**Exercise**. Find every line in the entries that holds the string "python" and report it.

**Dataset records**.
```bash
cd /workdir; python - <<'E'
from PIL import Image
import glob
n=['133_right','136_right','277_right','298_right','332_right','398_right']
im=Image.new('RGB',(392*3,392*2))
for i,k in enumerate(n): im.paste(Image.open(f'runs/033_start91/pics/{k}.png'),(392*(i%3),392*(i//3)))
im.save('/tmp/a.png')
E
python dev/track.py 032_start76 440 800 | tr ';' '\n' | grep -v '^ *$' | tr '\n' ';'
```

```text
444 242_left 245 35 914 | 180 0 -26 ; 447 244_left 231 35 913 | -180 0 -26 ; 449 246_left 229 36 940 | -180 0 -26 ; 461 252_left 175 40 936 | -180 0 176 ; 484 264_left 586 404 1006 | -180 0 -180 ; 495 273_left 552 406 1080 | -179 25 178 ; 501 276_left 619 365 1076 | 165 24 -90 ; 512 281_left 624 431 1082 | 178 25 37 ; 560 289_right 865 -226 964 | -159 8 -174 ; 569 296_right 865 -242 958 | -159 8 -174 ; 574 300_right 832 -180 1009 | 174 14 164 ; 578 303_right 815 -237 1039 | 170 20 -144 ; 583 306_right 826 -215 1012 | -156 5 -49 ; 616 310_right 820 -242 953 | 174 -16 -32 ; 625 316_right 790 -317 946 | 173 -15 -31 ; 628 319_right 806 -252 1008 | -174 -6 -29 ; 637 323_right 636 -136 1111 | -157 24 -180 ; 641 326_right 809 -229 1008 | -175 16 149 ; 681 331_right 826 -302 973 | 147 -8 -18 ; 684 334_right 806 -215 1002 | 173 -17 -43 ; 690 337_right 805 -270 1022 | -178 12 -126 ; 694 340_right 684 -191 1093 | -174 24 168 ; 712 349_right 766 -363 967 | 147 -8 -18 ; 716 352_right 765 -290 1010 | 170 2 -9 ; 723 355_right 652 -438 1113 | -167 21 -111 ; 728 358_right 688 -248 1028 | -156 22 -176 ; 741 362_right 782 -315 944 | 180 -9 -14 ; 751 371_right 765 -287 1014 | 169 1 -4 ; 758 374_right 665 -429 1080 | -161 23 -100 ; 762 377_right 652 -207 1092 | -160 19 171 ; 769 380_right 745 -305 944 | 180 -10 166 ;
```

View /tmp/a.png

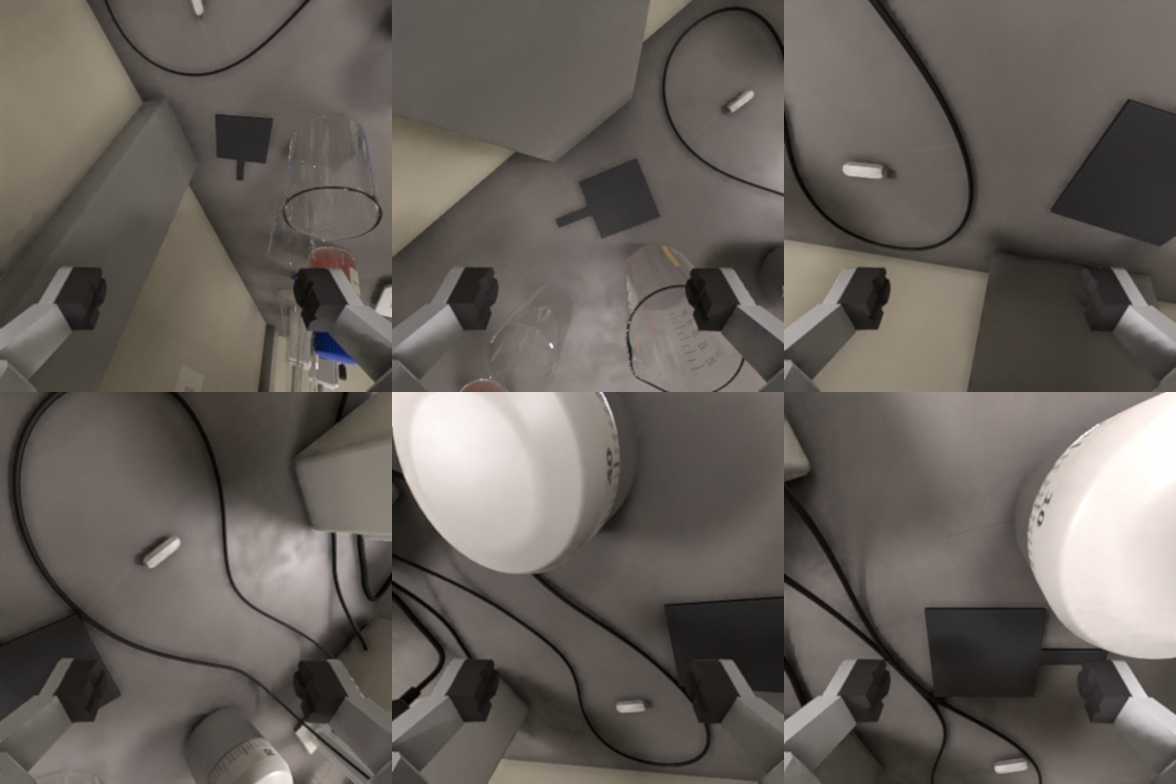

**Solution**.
cd /workdir; python - <<'E'
python dev/track.py 032_start76 440 800 | tr ';' '\n' | grep -v '^ *$' | tr '\n' ';'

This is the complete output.